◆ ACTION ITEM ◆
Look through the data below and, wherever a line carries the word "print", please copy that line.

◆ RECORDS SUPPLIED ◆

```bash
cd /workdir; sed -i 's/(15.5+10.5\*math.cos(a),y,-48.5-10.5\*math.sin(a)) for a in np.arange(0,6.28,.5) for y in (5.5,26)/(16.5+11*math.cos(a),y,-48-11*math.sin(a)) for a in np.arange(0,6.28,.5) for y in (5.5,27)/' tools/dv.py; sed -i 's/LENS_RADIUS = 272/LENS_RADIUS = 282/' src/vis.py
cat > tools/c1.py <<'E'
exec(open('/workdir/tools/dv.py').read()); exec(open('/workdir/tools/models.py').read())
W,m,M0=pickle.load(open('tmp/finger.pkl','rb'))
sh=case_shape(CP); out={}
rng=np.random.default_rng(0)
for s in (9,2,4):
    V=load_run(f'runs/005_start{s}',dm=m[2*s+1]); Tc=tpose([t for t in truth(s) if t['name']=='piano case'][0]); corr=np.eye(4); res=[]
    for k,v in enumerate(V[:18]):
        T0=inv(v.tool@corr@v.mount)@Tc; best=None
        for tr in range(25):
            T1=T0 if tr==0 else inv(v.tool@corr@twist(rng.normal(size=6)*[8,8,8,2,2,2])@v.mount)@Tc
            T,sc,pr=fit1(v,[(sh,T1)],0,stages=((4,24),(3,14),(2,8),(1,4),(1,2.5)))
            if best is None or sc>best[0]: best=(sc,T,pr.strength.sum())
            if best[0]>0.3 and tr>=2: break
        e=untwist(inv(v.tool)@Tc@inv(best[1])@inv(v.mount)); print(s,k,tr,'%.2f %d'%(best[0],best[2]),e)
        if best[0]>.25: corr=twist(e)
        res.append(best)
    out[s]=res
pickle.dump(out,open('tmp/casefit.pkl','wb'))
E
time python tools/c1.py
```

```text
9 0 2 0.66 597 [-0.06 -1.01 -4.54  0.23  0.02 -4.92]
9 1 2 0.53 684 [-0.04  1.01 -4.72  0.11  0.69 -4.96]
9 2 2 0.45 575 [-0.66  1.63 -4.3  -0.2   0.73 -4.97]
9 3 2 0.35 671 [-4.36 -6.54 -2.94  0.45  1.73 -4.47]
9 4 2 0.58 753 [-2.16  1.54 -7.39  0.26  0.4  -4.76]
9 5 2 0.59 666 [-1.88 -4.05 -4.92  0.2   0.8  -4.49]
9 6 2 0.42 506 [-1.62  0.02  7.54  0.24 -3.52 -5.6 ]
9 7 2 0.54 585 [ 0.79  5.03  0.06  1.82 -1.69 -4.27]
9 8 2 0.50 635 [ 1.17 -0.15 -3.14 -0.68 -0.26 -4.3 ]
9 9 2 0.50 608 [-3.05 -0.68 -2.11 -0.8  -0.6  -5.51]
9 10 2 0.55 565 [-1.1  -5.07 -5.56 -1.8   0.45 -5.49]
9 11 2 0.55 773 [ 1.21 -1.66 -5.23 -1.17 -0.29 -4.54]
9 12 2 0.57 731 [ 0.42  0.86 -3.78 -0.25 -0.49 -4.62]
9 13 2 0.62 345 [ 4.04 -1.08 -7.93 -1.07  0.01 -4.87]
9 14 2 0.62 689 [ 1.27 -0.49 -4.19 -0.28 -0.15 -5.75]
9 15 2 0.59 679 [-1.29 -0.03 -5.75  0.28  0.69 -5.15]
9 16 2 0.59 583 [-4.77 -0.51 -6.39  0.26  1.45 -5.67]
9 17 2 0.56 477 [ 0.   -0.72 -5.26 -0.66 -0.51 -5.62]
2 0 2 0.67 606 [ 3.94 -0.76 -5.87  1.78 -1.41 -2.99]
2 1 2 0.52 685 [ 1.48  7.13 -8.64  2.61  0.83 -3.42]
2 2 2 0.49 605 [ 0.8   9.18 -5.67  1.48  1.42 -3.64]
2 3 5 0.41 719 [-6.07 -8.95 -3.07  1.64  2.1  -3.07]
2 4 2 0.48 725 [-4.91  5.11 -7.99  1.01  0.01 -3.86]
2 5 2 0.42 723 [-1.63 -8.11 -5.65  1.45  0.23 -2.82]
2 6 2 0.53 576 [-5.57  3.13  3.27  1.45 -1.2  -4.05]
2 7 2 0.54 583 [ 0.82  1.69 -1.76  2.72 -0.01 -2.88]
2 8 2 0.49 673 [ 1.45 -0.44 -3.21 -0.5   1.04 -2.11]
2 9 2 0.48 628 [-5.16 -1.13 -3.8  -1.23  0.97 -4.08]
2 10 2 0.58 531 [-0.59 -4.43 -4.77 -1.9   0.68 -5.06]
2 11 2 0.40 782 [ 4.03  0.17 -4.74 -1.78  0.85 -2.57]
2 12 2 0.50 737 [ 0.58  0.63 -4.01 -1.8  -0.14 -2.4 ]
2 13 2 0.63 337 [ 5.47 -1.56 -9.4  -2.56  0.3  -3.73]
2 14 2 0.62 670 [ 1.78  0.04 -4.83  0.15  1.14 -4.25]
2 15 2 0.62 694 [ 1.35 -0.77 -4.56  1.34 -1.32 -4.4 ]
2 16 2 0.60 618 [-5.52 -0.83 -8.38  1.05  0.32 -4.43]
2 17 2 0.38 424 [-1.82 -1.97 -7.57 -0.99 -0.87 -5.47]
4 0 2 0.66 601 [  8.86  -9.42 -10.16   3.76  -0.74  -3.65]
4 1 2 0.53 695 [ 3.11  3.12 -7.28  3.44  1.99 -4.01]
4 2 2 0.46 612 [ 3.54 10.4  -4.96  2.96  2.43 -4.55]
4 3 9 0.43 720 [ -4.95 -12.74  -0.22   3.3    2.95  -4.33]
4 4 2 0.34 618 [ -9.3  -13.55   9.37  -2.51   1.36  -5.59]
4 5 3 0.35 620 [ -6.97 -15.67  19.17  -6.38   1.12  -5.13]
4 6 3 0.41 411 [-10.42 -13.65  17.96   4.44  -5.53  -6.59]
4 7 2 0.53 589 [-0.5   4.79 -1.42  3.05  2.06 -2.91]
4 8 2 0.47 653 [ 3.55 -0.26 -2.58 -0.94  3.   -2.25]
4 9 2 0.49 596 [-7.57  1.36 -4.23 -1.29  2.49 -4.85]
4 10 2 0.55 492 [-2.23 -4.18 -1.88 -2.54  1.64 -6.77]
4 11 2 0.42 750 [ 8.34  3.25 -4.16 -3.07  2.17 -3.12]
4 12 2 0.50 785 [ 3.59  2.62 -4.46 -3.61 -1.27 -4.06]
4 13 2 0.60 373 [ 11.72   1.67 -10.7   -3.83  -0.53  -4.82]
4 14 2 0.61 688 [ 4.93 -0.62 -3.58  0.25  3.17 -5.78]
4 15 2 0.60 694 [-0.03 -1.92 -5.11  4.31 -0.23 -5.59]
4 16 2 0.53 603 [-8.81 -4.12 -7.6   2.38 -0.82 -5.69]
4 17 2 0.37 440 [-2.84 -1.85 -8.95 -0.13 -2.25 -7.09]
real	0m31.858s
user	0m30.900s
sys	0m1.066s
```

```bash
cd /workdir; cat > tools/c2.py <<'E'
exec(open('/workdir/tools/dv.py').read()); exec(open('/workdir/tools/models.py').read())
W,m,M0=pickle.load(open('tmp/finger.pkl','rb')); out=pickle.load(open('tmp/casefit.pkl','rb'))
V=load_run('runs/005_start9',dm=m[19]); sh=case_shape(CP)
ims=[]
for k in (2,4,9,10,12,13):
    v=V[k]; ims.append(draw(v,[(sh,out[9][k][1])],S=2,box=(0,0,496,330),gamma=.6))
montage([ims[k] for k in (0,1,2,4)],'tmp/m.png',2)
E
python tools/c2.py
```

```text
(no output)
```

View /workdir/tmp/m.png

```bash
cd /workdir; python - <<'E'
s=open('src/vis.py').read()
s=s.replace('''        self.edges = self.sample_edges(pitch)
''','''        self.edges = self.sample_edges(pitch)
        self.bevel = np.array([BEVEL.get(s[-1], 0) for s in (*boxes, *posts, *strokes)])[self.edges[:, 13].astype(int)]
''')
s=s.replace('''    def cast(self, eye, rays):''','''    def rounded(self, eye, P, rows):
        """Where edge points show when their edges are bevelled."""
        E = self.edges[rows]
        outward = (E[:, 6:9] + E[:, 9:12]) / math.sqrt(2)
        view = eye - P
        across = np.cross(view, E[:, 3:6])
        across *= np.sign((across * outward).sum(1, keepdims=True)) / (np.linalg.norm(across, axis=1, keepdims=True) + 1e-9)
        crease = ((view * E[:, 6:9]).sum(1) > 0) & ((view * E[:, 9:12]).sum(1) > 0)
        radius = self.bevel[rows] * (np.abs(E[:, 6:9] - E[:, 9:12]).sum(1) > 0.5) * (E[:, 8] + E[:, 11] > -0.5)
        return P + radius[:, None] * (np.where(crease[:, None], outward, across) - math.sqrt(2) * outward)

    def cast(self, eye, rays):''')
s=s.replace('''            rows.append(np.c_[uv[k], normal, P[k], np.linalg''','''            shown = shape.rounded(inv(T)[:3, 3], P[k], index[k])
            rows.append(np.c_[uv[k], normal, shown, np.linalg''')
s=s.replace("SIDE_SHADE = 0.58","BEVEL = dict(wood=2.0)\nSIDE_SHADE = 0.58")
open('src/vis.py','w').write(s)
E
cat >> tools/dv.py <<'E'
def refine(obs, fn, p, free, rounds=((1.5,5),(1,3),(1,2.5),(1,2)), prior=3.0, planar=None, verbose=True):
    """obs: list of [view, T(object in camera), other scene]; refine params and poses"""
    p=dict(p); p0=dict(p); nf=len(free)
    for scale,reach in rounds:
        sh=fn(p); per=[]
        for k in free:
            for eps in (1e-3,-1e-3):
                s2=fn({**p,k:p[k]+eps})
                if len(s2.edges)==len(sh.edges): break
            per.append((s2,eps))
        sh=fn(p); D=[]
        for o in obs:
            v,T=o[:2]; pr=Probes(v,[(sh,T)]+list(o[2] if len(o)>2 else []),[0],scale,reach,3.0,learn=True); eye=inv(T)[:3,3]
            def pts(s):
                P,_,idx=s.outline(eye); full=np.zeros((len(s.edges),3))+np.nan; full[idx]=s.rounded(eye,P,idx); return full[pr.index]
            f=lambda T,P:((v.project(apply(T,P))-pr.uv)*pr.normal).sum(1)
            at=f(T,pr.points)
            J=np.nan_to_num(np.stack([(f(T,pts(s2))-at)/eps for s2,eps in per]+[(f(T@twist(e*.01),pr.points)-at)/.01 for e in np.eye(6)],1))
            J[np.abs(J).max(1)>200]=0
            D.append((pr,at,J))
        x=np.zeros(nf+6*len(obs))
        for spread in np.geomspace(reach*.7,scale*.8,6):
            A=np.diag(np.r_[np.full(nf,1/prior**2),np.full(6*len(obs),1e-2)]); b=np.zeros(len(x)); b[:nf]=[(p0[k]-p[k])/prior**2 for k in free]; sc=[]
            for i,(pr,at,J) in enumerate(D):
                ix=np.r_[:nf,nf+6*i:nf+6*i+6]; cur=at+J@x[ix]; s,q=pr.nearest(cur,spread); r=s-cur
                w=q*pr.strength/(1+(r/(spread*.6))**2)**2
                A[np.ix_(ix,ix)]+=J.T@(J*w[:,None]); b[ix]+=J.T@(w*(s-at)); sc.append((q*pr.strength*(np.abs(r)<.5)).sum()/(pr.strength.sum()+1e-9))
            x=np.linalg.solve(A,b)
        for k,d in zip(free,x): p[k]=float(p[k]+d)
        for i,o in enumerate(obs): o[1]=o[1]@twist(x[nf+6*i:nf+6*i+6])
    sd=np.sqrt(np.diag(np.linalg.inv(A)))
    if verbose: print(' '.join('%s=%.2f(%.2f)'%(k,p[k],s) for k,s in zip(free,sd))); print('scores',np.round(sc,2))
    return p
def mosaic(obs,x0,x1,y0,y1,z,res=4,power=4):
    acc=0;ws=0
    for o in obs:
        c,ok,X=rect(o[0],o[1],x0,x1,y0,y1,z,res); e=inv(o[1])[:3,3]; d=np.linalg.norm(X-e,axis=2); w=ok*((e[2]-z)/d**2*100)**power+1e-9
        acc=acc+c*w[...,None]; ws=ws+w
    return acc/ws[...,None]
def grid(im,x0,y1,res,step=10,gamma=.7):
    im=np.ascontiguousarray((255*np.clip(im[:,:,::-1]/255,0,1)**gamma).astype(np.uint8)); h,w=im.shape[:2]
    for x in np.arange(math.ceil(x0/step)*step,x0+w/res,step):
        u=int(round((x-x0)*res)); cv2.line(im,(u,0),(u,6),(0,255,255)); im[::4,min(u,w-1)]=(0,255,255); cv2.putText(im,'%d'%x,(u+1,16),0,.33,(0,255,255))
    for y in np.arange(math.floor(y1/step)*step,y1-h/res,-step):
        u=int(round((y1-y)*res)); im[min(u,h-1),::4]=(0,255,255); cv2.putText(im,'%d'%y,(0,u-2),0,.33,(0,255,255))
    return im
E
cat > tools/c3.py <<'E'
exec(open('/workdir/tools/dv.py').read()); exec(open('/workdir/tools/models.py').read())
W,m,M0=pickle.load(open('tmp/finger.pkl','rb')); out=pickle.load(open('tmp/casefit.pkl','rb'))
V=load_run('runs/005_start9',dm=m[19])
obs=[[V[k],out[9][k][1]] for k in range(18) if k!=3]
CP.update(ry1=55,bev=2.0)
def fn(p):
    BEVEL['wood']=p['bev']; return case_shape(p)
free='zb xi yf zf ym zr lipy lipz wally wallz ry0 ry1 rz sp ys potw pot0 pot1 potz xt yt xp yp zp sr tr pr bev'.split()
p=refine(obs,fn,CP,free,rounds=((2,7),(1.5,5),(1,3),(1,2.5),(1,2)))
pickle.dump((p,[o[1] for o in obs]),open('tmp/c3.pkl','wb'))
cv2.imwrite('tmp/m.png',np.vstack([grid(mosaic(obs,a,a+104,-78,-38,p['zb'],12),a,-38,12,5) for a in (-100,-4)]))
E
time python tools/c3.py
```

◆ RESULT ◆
        e=untwist(inv(v.tool)@Tc@inv(best[1])@inv(v.mount)); print(s,k,tr,'%.2f %d'%(best[0],best[2]),e)
    if verbose: print(' '.join('%s=%.2f(%.2f)'%(k,p[k],s) for k,s in zip(free,sd))); print('scores',np.round(sc,2))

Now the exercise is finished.